On the weekend I faced yet one more milestone.  Milestones come in many forms, spurred by direct and indirect associations.  We think of the first birthday, anniversary, Christmas and so on, but there are other firsts that we have to face.  The first time you enter the house and really, finally, realize that you are on your own.  The first time you find yourself in a situation that you can’t control, but you have to, because you are on your own.  Learning to do things that weren’t “your role” in the relationship, and the frustration of being clouded by grief while you try to do your learning.  All those firsts have to be faced.  Sometimes it feels like the first time over and over again; walking into the house at the end of the day is my perpetual first.

The milestone I faced on the weekend was a birthday party.  A lovely, wonderful party for one of my husband’s longtime friends.  It was an afternoon affair, and I knew I was certain to know at least half of the crowd.  I knew that invariably someone would want to talk about Kevin, my late husband.  It’s been over six months now so I’ve developed a coping mechanism that usually can carry me through, and I felt reasonably confident that I could manage it without losing my composure.
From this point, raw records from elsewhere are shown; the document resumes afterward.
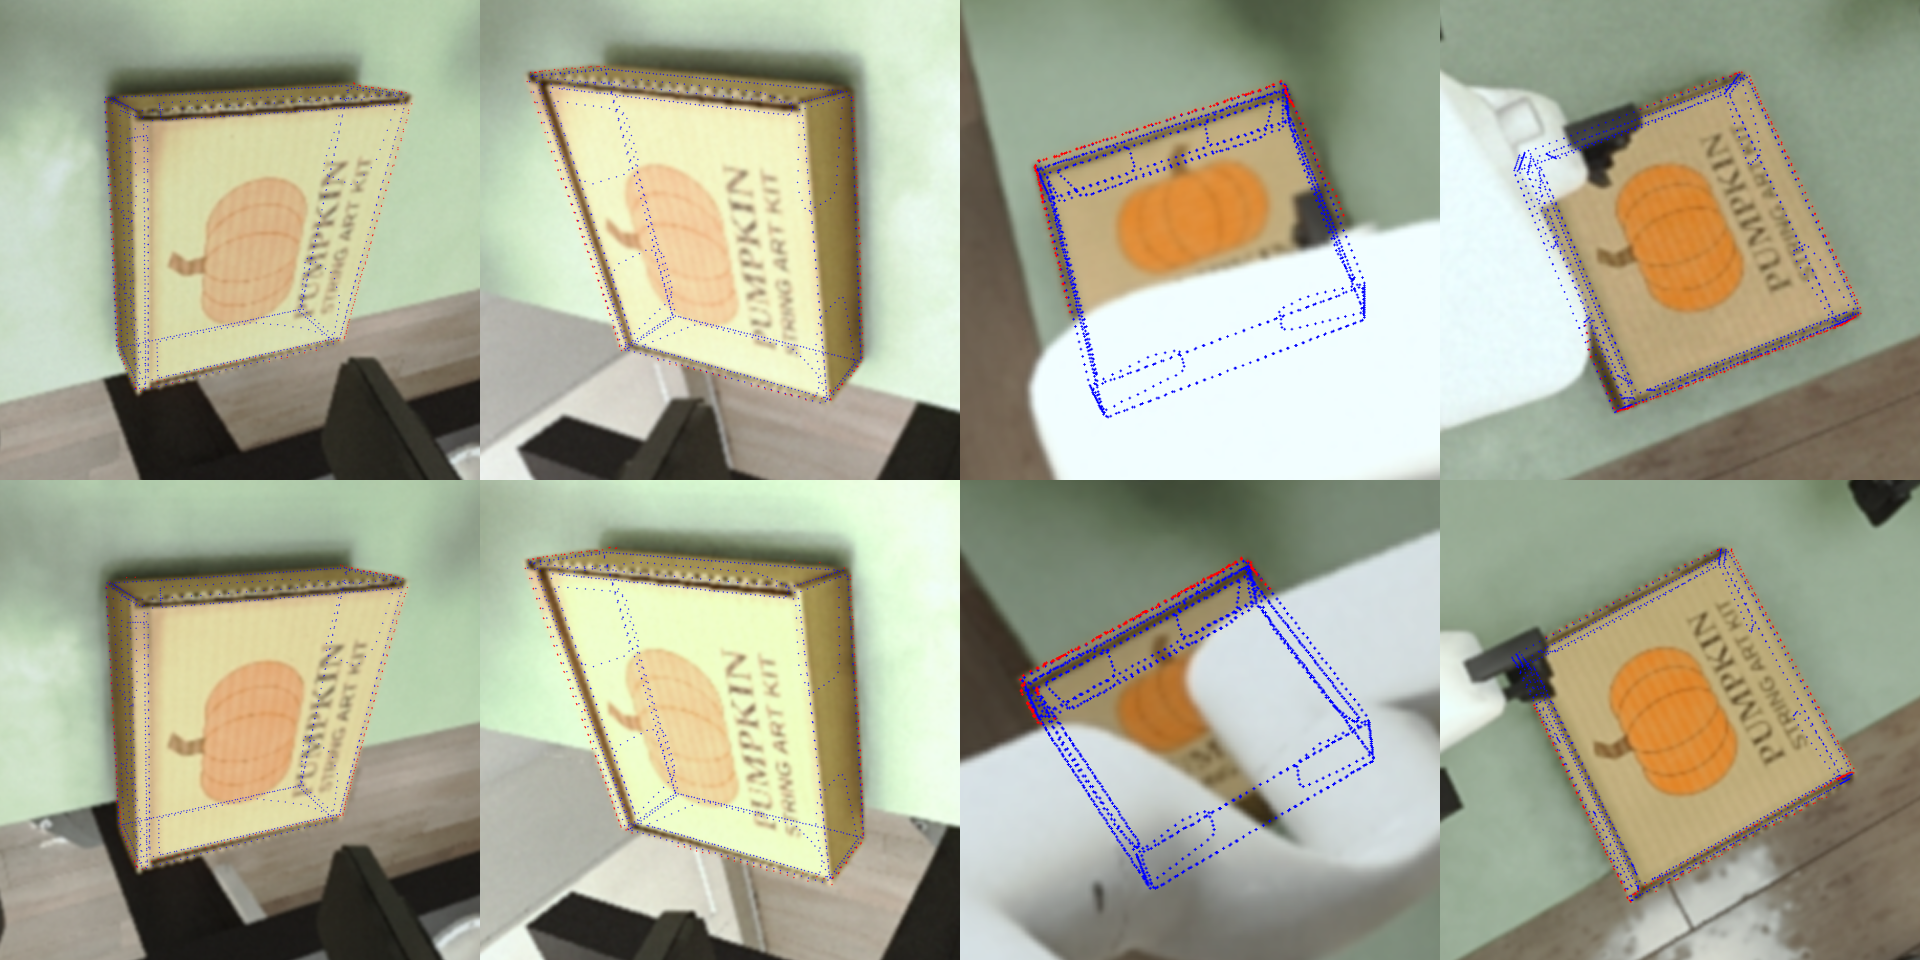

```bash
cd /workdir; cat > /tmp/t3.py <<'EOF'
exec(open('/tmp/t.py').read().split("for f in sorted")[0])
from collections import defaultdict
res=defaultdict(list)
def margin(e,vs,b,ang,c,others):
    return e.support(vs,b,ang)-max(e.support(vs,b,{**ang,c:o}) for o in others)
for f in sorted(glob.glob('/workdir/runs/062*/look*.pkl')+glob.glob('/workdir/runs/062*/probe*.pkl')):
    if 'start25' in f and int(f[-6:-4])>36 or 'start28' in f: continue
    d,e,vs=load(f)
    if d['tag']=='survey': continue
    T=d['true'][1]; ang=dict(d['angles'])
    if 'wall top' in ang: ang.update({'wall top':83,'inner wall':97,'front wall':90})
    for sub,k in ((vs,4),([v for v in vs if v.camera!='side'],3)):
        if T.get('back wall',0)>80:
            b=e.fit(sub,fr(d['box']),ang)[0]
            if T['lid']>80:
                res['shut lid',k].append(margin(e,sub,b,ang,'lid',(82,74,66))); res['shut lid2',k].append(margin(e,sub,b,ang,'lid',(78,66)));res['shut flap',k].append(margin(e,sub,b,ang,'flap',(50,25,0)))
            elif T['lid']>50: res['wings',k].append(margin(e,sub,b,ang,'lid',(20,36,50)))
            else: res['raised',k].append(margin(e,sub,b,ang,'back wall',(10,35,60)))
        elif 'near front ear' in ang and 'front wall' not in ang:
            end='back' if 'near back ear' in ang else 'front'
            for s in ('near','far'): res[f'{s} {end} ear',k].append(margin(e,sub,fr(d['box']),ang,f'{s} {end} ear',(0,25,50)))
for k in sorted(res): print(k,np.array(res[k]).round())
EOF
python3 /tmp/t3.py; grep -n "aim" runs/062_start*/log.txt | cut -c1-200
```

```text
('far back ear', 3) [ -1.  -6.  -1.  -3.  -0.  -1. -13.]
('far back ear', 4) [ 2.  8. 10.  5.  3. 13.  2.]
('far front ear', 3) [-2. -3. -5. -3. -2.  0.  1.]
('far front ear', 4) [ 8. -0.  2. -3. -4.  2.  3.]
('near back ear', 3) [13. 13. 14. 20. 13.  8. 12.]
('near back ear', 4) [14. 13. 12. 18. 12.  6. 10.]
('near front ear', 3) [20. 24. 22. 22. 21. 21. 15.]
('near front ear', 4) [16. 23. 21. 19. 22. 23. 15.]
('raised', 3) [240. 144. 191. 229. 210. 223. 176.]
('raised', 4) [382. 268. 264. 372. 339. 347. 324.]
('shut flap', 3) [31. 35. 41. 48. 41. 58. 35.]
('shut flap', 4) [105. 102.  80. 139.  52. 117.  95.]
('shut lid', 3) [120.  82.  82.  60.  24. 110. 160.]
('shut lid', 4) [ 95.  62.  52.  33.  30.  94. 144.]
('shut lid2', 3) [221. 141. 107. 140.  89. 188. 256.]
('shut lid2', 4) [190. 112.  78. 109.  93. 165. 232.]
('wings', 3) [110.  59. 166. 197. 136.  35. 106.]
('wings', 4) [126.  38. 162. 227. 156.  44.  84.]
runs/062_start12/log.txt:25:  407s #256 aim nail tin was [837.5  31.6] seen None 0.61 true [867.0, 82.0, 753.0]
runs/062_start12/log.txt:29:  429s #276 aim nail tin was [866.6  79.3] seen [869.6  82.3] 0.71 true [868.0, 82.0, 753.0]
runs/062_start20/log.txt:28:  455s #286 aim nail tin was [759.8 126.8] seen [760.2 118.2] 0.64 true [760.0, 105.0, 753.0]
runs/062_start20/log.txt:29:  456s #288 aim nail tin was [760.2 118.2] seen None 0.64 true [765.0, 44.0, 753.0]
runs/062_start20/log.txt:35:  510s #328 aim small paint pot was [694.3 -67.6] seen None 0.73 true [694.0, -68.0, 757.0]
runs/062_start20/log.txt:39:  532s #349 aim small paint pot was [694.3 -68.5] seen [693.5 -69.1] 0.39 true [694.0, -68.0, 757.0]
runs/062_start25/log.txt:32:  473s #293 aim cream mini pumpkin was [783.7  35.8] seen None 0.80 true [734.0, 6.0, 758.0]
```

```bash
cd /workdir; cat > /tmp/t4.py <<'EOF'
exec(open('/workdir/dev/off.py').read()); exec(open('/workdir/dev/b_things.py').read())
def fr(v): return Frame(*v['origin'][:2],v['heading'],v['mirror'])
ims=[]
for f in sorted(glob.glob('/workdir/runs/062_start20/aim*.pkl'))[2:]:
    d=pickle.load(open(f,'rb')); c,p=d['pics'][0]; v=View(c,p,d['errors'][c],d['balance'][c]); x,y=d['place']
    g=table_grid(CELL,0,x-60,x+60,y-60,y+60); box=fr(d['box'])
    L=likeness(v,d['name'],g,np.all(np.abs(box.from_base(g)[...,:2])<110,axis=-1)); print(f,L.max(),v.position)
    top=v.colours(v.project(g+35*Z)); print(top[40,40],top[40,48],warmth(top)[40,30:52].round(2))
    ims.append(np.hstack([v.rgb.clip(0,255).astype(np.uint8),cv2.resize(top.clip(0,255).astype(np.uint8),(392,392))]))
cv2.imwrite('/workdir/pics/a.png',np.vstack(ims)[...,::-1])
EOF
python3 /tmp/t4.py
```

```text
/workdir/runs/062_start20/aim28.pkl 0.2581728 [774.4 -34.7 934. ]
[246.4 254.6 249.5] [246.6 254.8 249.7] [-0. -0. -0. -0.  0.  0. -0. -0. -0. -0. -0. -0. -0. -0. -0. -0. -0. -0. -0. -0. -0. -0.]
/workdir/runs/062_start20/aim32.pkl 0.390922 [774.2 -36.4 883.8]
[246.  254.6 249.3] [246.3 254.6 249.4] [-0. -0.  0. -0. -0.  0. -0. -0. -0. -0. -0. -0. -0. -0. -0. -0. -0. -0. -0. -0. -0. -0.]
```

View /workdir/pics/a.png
Once there I recognized that most of the people in the room had experienced an intense and close loss; I was not the only one.  The loss of a child, parent, spouse – unfortunately, death was too well represented in the room.  I had read somewhere recently that at any one point in time at least 7 to 9 per cent of the people in the world were experiencing extreme grief associated with the death of a close family member.  Certainly we exceeded that number in the group that met on Saturday.

It was a lovely day, and perhaps because almost every one attending had been levelled by death quite recently, it felt as if there was a more heightened awareness and appreciation of living, of life.  Life is what Kevin fought so hard to sustain.  Life is what Kevin brought to a room.  I missed him sorely at the birthday party and I suspect that I was not the only one.  Kevin was outrageous and he would have been in prime form for this particular birthday.

The only time I faltered during the party was at gift opening time.  We were almost to the end when a little boy of about three pulled up a chair beside the man of the hour and said, “Pops, you got gifts?”  It was so sweet that it broke my heart; I think everyone in the room caught their breath, and we all watched as they opened the rest of the gifts together, grandfather and grandson, laughing, joking, loving.  A day to celebrate and appreciate.

It was emotional, I won’t lie.  While I was at the party, I was happy. When I went home it was to an empty house, my perpetual first.  Sleep didn’t come easily that night, there were so many memories that flooded my mind, all good, but poignant.  But, thank God for memories, at the end of the day, thank God for memories.